Prognostic Performance of Shock Index, Diastolic Shock Index, Age Shock Index, and Modified Shock Index in COVID-19 Pneumonia.

机构信息

Department of Emergency Medicine, Antalya Training and Research Hospital; University of Health Sciences, Antalya/Turkey.

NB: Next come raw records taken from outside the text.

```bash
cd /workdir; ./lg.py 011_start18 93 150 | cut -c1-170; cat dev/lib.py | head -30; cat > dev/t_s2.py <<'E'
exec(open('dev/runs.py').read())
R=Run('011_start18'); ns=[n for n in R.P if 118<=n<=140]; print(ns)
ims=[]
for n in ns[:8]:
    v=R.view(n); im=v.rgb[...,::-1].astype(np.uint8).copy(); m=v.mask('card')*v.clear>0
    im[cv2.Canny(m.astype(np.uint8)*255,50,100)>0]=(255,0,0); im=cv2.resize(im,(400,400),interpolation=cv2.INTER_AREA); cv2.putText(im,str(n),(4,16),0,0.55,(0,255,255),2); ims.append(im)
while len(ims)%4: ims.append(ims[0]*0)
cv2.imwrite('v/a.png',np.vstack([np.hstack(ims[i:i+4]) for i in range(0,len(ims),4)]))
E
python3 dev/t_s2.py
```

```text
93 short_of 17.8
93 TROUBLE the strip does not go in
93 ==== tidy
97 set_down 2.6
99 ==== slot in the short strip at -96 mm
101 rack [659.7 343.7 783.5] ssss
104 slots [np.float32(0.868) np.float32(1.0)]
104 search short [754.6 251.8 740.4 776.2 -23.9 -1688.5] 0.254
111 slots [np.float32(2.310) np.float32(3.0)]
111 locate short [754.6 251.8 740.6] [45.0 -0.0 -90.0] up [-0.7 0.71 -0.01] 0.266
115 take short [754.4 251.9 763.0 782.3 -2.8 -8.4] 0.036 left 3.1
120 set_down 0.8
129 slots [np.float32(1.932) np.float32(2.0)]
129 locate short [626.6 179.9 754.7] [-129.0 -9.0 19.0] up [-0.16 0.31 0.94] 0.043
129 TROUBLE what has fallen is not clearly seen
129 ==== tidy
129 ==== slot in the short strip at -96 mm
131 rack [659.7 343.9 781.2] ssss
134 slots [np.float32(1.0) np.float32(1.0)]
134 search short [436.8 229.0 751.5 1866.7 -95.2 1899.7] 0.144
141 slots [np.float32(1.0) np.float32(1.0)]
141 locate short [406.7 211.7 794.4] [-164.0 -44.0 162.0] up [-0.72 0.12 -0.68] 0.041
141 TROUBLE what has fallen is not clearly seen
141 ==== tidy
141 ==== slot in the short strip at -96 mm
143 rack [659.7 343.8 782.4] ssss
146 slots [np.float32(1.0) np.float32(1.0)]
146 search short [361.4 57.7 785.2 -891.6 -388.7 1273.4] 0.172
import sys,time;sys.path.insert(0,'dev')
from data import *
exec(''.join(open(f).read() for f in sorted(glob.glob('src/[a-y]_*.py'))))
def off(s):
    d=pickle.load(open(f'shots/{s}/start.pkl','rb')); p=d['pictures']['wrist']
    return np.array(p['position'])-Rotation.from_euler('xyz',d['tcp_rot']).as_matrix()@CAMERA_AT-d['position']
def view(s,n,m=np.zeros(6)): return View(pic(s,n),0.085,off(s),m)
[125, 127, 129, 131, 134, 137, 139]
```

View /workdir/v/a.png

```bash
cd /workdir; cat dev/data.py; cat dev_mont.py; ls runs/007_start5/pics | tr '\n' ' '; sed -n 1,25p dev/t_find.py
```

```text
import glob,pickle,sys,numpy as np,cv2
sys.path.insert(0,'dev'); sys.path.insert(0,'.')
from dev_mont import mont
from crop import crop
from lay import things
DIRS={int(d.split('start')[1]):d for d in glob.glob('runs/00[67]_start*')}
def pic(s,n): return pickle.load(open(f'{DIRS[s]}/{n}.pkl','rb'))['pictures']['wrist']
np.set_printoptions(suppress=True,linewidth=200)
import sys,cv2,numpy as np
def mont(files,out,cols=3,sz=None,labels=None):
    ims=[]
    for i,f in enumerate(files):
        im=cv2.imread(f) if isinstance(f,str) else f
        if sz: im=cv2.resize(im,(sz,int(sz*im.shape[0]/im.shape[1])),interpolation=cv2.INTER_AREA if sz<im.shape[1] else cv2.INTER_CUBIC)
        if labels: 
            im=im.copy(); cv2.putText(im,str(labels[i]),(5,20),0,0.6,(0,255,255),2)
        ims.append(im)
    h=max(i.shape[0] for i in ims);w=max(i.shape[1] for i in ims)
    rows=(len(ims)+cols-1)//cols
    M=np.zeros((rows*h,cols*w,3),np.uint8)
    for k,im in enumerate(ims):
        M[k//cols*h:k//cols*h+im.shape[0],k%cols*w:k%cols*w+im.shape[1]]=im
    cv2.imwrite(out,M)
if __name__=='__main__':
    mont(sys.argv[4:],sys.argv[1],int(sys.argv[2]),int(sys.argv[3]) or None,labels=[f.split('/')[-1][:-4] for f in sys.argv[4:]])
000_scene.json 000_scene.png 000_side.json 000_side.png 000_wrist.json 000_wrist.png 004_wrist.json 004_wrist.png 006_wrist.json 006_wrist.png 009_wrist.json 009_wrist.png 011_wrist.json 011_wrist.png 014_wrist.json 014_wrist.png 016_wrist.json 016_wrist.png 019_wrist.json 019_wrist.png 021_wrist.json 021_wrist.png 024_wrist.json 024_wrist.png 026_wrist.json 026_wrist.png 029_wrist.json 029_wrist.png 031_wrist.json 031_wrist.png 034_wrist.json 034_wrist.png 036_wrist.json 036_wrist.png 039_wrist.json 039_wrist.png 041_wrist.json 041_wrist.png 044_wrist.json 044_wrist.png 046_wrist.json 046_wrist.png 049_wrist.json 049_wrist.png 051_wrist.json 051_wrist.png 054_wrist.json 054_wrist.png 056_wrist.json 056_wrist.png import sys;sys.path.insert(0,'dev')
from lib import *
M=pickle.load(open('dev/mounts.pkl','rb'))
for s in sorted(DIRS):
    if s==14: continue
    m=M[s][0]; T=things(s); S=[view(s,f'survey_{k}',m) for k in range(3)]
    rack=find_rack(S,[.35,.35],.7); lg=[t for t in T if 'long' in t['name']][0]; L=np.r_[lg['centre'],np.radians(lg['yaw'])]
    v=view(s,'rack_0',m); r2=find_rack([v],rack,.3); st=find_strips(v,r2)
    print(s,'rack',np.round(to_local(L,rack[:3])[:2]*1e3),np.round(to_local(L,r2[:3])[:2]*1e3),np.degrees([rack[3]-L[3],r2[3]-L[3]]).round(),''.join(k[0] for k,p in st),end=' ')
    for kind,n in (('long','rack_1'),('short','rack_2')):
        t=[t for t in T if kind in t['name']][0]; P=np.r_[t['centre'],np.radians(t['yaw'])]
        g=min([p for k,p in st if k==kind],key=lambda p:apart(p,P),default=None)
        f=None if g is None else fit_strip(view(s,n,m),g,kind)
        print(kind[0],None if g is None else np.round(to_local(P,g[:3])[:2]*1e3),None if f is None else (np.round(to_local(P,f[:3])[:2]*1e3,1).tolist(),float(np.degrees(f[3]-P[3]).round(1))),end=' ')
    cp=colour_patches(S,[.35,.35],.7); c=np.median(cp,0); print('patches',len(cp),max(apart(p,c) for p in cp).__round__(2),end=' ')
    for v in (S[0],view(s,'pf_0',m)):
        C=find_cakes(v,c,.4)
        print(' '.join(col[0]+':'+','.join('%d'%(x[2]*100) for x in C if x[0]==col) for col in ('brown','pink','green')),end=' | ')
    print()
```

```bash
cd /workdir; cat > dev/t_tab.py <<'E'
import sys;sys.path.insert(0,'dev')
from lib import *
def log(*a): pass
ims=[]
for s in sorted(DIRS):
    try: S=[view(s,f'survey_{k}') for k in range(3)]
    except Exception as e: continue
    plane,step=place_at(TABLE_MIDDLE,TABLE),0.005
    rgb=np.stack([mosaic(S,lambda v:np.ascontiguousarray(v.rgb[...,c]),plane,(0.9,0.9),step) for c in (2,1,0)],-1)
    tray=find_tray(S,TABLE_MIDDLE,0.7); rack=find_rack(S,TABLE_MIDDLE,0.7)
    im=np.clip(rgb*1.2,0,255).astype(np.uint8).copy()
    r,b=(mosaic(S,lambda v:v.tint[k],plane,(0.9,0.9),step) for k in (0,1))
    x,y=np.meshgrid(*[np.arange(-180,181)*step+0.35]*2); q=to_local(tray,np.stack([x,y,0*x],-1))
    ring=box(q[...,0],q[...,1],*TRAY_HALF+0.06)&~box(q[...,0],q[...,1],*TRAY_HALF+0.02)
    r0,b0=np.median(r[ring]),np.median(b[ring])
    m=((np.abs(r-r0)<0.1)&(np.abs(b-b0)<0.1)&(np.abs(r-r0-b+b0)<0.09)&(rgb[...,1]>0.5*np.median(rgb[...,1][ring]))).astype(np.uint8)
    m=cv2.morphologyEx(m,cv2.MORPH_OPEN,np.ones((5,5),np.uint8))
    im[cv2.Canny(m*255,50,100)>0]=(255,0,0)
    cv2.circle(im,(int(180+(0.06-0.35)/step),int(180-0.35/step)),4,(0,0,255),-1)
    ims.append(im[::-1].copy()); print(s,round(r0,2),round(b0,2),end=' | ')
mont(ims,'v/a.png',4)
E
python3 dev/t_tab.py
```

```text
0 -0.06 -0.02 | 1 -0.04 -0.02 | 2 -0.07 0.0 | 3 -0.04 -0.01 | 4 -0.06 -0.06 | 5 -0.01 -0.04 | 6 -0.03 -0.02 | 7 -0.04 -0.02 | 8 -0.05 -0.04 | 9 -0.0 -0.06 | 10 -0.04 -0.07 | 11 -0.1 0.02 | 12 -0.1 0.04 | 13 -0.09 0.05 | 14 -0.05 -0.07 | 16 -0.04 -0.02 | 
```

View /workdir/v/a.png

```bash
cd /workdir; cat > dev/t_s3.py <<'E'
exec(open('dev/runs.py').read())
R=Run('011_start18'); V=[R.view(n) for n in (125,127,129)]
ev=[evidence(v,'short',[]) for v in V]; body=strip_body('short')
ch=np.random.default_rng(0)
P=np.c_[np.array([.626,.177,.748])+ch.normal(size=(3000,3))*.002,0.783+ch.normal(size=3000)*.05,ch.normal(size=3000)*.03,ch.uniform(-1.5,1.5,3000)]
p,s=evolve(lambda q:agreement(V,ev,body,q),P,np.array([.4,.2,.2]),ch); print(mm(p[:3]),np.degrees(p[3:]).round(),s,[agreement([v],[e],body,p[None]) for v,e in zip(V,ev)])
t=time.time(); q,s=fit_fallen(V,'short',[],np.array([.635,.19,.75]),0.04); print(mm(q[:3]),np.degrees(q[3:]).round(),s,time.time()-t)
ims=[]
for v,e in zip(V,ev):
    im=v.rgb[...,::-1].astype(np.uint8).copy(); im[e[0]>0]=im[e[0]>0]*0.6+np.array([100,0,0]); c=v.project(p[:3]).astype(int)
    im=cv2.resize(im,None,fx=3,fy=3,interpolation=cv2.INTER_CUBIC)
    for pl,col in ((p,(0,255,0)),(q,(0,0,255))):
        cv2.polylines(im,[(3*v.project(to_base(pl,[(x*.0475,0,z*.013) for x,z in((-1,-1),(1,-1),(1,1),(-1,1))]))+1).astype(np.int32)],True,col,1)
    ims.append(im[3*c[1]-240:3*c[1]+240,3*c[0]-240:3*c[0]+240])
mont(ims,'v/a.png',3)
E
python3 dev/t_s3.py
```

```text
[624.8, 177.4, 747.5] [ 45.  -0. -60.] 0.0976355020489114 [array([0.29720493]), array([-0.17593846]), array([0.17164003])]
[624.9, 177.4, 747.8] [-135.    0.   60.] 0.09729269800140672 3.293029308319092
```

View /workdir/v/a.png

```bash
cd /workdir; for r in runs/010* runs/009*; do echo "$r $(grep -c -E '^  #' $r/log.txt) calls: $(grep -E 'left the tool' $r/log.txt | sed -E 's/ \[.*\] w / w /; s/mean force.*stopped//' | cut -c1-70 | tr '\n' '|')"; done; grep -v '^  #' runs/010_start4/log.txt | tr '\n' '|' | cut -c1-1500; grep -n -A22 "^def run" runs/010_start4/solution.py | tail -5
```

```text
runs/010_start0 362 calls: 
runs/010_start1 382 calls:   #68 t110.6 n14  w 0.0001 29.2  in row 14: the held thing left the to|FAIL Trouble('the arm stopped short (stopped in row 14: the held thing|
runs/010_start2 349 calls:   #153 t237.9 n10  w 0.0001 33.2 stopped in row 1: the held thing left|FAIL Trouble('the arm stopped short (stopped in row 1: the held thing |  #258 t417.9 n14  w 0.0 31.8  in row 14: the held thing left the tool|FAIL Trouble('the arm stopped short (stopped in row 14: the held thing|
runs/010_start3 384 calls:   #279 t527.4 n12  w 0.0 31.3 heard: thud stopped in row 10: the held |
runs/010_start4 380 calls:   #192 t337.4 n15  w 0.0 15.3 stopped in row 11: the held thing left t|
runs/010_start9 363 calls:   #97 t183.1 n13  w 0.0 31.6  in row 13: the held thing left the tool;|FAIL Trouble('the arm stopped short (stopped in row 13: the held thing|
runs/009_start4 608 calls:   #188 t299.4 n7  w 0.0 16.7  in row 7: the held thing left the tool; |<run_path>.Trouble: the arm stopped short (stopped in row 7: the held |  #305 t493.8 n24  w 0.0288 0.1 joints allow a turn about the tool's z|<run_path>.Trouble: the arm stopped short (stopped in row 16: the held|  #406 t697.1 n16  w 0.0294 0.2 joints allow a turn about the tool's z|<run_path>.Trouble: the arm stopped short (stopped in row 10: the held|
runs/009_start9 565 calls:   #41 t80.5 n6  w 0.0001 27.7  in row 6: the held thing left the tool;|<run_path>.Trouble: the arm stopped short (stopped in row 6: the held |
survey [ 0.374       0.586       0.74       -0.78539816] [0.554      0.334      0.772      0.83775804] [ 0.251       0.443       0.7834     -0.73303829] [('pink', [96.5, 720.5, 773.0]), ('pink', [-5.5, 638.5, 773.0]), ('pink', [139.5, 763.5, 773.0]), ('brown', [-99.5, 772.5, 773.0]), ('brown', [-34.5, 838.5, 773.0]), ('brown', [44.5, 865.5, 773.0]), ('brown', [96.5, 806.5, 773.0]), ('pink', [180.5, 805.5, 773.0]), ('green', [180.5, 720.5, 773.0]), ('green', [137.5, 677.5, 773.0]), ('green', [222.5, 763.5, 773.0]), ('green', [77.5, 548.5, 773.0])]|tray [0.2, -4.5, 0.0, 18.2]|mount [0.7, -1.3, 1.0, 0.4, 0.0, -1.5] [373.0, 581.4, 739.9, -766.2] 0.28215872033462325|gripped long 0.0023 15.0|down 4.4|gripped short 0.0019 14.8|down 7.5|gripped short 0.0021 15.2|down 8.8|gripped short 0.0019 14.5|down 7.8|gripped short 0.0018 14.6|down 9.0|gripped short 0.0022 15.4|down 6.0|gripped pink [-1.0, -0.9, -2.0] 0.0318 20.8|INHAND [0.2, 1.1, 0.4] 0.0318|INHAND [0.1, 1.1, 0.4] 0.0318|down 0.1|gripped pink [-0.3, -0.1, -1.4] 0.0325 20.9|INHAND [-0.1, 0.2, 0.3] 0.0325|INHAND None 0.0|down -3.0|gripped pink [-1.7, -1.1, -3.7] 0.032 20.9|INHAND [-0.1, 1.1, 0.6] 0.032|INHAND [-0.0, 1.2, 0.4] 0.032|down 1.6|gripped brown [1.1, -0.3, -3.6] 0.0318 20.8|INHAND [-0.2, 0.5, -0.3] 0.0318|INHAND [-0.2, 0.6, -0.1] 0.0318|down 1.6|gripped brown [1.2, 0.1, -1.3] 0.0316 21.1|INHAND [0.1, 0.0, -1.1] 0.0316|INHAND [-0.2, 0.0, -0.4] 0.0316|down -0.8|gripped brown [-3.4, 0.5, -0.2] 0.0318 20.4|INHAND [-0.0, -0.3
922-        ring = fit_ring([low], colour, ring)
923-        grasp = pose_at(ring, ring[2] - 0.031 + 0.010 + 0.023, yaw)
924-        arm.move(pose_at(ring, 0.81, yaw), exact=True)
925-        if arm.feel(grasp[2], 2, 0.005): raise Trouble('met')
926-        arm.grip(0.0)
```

Department of Emergency Medicine, Bakirkoy Doctor Sadi Konuk Training and Research Hospital; University of Health Sciences, Istanbul, Turkey.

出版信息

Disaster Med Public Health Prep. 2022 May 2;17:e189. doi: 10.1017/dmp.2022.110.

Abstract

OBJECTIVE

We aimed to compare the prognostic accuracy of shock indexes in terms of mortality in patients hospitalized with coronavirus disease 2019 (COVID-19) pneumonia.

METHODS

Hospitalized patients whose COVID-19 reverse transcriptase-polymerase chain reaction (RT-PCR) test results were positive, had thoracic computed tomography (CT) scan performed, and had typical thoracic CT findings for COVID-19 were included in the study.

RESULTS

Eight hundred one patients were included in the study. Chronic obstructive pulmonary disease, congestive heart failure, chronic neurological diseases, chronic renal failure, and a history of malignancy were found to be chronic diseases that were significantly associated with mortality in patients with COVID-19 pneumonia. White blood cell, neutrophil, lymphocyte, C reactive protein, creatinine, sodium, aspartate aminotransferase, alanine aminotransferase, total bilirubin, high sensitive troponin, d-dimer, hemoglobin, and platelet had a statistically significant relationship with in-hospital mortality in patients with COVID-19 pneumonia. The area under the curve (AUC) values of shock index (SI), age shock index (aSI), diastolic shock index (dSI), and modified shock index (mSI) calculated to predict mortality were 0.772, 0.745, 0.737, 0.755, and Youden Index J (YJI) values were 0.523, 0.396, 0.436, 0.452, respectively.

CONCLUSIONS

The results of this study show that SI, dSI, mSI, and aSI are effective in predicting in-hospital mortality.

摘要

目的

比较休克指数在预测新冠肺炎(COVID-19)肺炎住院患者死亡率方面的预后准确性。

方法

纳入 COVID-19 逆转录-聚合酶链反应(RT-PCR)检测结果阳性、进行过胸部计算机断层扫描(CT)检查且具有 COVID-19 典型胸部 CT 表现的住院患者。

结果

本研究共纳入 801 例患者。慢性阻塞性肺疾病、充血性心力衰竭、慢性神经系统疾病、慢性肾衰竭和恶性肿瘤病史被认为是 COVID-19 肺炎患者死亡的显著相关慢性疾病。白细胞、中性粒细胞、淋巴细胞、C 反应蛋白、肌酐、钠、天门冬氨酸氨基转移酶、丙氨酸氨基转移酶、总胆红素、高敏肌钙蛋白、D-二聚体、血红蛋白和血小板与 COVID-19 肺炎住院患者的院内死亡率有统计学显著关系。计算预测死亡率的休克指数(SI)、年龄休克指数(aSI)、舒张期休克指数(dSI)和改良休克指数(mSI)的曲线下面积(AUC)值分别为 0.772、0.745、0.737、0.755,约登指数 J(YJI)值分别为 0.523、0.396、0.436、0.452。

结论

本研究结果表明,SI、dSI、mSI 和 aSI 可有效预测住院患者的死亡率。